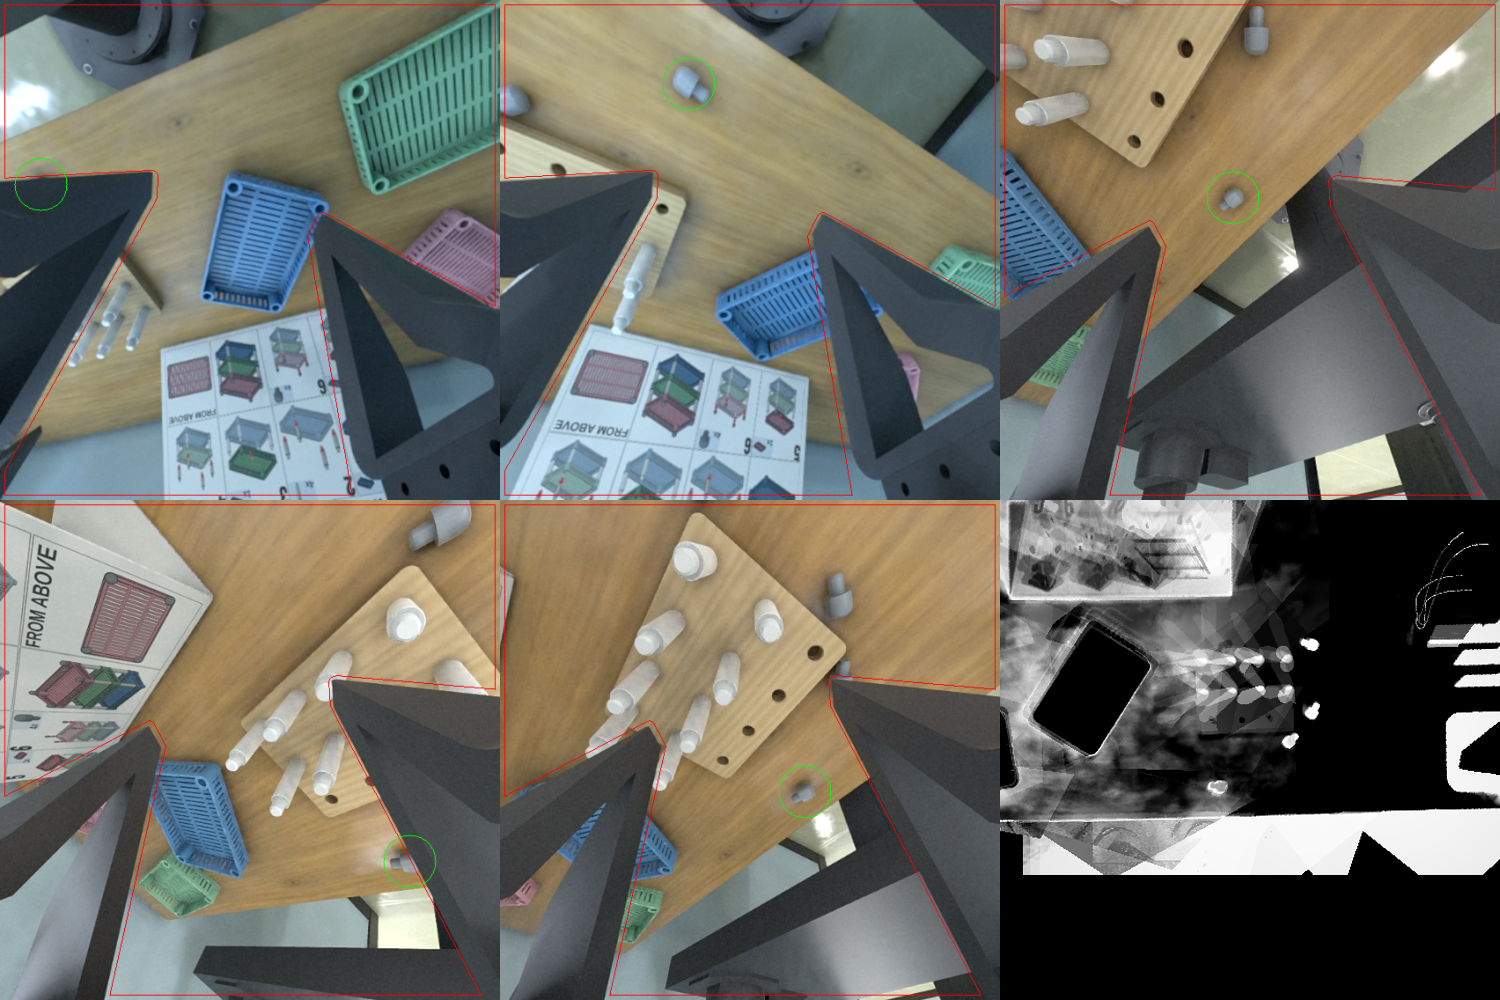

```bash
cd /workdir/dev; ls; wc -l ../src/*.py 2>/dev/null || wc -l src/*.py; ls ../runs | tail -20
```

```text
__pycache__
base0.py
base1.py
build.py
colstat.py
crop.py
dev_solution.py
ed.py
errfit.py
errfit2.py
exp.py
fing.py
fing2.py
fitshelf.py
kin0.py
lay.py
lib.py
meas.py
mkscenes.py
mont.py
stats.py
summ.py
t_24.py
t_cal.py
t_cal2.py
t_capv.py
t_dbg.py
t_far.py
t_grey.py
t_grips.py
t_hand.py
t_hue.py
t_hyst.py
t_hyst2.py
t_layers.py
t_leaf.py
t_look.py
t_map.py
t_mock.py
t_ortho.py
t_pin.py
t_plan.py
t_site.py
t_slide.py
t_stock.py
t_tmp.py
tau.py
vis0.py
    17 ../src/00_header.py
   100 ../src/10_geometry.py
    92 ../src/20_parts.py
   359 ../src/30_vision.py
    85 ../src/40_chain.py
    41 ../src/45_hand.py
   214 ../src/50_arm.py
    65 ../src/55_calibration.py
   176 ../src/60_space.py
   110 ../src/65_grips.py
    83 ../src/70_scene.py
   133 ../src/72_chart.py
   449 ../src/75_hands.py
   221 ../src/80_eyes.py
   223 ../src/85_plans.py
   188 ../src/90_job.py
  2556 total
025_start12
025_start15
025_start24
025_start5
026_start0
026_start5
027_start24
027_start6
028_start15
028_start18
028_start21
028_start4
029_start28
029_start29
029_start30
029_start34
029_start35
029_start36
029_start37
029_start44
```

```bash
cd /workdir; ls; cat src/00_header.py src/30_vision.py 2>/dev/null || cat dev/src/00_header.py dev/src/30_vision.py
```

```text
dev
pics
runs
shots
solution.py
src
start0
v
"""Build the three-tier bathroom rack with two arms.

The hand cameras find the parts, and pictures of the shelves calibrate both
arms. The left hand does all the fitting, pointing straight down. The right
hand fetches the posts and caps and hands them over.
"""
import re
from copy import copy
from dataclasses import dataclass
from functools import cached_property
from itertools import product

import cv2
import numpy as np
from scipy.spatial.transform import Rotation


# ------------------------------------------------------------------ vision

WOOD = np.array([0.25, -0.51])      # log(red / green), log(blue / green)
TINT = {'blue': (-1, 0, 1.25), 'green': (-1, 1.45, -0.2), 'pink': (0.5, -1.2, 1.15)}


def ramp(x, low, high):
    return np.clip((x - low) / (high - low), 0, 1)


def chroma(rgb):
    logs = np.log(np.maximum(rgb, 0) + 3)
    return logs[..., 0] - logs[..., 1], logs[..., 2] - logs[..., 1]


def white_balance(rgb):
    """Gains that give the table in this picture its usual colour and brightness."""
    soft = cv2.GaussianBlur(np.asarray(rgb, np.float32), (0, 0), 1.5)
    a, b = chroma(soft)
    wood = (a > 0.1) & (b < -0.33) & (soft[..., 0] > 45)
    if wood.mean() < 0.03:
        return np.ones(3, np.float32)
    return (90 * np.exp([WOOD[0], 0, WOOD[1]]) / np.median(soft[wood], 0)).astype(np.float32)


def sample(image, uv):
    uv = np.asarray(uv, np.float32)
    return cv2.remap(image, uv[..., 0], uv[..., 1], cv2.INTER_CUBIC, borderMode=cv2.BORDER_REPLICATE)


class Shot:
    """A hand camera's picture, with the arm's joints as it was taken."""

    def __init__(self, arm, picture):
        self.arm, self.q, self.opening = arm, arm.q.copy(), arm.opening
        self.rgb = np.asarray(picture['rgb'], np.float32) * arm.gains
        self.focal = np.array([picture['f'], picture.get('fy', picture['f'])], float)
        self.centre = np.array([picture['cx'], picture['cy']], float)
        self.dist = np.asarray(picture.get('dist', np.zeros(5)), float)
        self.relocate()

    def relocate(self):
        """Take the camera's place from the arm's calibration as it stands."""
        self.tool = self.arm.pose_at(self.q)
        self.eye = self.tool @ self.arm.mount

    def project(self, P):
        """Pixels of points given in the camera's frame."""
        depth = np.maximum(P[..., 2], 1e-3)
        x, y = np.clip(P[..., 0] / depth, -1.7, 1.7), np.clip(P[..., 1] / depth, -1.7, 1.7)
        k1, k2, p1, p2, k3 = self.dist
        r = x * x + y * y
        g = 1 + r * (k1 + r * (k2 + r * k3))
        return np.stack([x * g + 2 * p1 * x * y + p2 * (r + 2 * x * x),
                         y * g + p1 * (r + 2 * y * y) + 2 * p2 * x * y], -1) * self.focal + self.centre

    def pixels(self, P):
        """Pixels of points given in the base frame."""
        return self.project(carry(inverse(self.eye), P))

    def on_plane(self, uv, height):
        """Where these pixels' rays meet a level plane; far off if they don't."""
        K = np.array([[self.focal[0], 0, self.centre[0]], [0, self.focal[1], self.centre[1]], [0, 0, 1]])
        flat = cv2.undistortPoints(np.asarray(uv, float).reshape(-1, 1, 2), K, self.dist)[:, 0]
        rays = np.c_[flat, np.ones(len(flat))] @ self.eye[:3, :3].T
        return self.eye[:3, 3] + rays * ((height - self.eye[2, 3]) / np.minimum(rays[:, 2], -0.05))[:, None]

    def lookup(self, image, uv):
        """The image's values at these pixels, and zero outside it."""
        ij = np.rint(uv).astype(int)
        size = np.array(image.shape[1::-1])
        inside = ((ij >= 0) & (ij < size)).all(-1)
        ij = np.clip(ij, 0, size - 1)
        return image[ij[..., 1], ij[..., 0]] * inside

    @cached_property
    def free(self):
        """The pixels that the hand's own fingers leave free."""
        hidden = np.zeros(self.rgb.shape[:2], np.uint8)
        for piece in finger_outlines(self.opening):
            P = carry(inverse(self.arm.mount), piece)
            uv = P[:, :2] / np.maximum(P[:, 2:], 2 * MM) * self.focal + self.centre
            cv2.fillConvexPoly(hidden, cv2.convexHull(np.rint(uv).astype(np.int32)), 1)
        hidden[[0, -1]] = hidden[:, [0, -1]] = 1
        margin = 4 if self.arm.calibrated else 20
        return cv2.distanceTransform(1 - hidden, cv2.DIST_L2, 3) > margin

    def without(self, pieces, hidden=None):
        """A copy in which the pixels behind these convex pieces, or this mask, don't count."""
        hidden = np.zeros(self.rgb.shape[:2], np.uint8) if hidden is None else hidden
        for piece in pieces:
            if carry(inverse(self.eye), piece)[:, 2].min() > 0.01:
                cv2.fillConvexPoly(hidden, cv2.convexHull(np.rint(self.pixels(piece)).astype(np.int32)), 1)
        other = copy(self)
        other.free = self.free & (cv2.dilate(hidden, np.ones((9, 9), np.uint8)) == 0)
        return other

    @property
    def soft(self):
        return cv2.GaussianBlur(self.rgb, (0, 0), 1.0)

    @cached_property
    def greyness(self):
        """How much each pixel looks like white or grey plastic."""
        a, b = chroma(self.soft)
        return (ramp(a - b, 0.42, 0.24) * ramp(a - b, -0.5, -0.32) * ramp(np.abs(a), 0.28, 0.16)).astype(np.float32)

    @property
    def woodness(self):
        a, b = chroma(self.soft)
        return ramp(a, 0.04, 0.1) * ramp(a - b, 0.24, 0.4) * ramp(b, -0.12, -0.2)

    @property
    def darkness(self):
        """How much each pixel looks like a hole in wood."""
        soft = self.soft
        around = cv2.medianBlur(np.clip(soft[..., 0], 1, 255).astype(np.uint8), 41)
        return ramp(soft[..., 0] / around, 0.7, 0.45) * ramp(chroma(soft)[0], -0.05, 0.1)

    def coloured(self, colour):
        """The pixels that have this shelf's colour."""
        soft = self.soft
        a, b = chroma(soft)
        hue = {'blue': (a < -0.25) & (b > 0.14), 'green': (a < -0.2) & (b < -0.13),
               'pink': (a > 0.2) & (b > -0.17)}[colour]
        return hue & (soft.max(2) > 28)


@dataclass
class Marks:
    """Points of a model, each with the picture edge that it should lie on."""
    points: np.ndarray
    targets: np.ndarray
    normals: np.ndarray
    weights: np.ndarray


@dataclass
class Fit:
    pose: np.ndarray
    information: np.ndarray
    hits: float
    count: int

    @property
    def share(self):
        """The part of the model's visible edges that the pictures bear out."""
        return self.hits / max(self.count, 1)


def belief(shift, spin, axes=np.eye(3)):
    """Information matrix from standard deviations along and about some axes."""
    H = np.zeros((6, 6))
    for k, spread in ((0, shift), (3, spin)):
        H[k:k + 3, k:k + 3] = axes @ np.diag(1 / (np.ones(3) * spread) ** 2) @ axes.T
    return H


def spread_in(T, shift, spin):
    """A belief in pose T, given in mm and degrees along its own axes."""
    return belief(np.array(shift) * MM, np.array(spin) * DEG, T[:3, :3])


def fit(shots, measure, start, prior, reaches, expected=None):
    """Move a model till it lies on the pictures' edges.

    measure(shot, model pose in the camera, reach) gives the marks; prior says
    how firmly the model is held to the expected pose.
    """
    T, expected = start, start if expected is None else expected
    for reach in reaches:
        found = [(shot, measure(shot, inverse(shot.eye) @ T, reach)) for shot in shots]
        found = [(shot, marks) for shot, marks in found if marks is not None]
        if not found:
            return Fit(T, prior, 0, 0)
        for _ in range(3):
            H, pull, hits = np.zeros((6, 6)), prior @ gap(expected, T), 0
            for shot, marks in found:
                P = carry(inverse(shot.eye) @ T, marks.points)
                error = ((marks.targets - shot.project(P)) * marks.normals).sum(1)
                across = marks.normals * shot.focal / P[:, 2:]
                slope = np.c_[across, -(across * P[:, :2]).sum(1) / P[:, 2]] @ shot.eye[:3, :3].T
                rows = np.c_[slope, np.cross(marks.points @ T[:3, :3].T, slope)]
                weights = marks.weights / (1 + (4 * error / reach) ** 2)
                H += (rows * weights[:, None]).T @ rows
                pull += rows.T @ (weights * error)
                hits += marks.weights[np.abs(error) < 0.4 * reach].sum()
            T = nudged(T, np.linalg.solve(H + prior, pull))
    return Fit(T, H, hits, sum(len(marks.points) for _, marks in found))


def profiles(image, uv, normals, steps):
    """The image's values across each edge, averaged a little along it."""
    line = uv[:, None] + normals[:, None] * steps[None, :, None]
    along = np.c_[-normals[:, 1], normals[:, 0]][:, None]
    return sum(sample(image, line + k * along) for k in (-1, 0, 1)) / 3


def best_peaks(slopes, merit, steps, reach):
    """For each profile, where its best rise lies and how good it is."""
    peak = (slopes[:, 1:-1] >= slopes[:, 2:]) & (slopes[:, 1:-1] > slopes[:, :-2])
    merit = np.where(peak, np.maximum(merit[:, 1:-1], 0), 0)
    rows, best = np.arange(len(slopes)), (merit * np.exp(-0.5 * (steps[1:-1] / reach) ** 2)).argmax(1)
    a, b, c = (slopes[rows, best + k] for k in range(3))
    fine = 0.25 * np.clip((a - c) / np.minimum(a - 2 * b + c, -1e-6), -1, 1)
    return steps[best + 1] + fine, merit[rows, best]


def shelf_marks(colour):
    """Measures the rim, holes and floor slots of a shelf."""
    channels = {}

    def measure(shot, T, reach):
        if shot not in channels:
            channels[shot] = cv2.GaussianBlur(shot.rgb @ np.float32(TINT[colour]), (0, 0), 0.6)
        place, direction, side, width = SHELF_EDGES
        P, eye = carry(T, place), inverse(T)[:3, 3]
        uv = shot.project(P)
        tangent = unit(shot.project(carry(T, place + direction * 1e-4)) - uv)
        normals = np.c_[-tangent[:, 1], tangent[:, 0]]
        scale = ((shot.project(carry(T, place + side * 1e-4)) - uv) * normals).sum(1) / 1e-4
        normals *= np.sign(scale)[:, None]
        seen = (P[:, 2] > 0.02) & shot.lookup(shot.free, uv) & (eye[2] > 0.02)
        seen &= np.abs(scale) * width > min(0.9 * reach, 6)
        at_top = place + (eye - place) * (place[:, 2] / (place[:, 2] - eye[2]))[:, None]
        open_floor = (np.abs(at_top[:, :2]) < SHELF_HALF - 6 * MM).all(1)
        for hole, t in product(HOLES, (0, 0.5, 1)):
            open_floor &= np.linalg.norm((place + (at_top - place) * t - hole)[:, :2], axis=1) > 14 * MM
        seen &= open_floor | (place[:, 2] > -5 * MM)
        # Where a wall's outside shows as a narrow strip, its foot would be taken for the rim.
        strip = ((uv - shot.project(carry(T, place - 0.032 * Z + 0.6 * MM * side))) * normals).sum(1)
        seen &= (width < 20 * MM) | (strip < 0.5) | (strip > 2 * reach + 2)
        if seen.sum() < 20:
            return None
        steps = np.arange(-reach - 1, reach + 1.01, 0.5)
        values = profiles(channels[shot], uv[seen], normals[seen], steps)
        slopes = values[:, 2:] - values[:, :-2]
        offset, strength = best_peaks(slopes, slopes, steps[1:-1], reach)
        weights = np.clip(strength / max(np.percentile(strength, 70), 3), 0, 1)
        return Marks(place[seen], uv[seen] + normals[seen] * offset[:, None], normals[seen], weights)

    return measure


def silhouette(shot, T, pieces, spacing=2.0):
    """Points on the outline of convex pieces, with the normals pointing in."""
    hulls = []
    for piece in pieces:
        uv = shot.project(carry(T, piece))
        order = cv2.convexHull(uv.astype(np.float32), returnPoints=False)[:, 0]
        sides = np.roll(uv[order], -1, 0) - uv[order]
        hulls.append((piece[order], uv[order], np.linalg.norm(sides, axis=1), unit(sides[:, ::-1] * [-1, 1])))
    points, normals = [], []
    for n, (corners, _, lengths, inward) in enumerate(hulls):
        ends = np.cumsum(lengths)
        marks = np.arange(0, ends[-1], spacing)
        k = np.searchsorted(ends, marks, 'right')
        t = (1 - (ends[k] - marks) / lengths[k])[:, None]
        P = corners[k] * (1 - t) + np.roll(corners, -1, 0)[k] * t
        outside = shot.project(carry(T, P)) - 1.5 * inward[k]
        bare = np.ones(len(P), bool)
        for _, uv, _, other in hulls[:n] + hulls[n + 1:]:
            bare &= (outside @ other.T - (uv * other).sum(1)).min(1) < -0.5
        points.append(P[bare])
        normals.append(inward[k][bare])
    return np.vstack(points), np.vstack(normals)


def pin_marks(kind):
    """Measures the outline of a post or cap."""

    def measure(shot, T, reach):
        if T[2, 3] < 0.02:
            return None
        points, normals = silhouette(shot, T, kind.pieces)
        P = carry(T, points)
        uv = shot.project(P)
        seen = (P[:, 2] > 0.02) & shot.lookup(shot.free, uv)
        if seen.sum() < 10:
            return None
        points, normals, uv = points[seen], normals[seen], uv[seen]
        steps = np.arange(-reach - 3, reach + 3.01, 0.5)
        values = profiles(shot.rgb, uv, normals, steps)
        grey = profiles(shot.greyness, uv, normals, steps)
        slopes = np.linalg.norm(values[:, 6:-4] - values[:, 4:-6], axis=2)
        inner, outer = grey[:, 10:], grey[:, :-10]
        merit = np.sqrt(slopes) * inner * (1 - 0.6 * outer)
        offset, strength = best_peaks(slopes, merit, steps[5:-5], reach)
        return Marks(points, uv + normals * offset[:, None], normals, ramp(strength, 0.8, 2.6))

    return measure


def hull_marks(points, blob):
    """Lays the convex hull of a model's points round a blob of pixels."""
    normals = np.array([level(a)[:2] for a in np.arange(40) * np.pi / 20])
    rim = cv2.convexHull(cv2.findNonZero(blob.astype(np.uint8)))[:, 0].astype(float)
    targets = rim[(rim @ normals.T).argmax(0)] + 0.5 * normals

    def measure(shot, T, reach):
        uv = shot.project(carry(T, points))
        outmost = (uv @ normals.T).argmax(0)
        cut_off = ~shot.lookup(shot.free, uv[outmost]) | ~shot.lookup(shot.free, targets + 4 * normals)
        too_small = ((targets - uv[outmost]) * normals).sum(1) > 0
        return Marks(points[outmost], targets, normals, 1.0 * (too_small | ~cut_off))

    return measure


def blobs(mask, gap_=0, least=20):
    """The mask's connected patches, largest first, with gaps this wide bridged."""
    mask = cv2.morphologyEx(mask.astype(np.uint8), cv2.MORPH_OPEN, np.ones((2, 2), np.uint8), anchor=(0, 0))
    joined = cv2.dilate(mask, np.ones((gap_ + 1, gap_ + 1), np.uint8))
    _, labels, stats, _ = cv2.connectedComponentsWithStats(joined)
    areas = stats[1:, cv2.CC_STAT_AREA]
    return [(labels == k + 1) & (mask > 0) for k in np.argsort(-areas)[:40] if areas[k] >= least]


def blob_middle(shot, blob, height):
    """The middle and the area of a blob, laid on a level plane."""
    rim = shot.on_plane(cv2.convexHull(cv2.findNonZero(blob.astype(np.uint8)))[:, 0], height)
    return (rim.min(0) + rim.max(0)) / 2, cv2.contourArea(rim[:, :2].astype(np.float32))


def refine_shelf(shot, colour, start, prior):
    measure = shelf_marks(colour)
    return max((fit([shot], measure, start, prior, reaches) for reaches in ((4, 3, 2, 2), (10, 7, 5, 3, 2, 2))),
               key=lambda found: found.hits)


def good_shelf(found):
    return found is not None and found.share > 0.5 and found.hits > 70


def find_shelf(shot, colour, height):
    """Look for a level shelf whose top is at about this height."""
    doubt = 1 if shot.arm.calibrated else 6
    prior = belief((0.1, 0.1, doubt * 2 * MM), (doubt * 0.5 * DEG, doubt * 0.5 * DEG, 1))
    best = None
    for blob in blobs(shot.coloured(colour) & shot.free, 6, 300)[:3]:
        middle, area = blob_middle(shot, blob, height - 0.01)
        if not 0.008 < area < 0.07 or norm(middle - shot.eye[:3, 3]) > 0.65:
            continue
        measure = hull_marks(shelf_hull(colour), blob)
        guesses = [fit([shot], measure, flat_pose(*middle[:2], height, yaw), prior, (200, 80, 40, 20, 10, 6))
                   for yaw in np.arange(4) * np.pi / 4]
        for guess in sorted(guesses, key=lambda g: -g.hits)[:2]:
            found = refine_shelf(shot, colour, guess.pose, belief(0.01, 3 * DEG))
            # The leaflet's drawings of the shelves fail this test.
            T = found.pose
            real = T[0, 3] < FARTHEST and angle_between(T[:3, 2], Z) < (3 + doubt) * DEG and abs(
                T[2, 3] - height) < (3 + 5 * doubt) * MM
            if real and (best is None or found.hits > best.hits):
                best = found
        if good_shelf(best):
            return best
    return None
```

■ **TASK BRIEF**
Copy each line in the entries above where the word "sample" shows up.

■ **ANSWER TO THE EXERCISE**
def sample(image, uv):
    return sum(sample(image, line + k * along) for k in (-1, 0, 1)) / 3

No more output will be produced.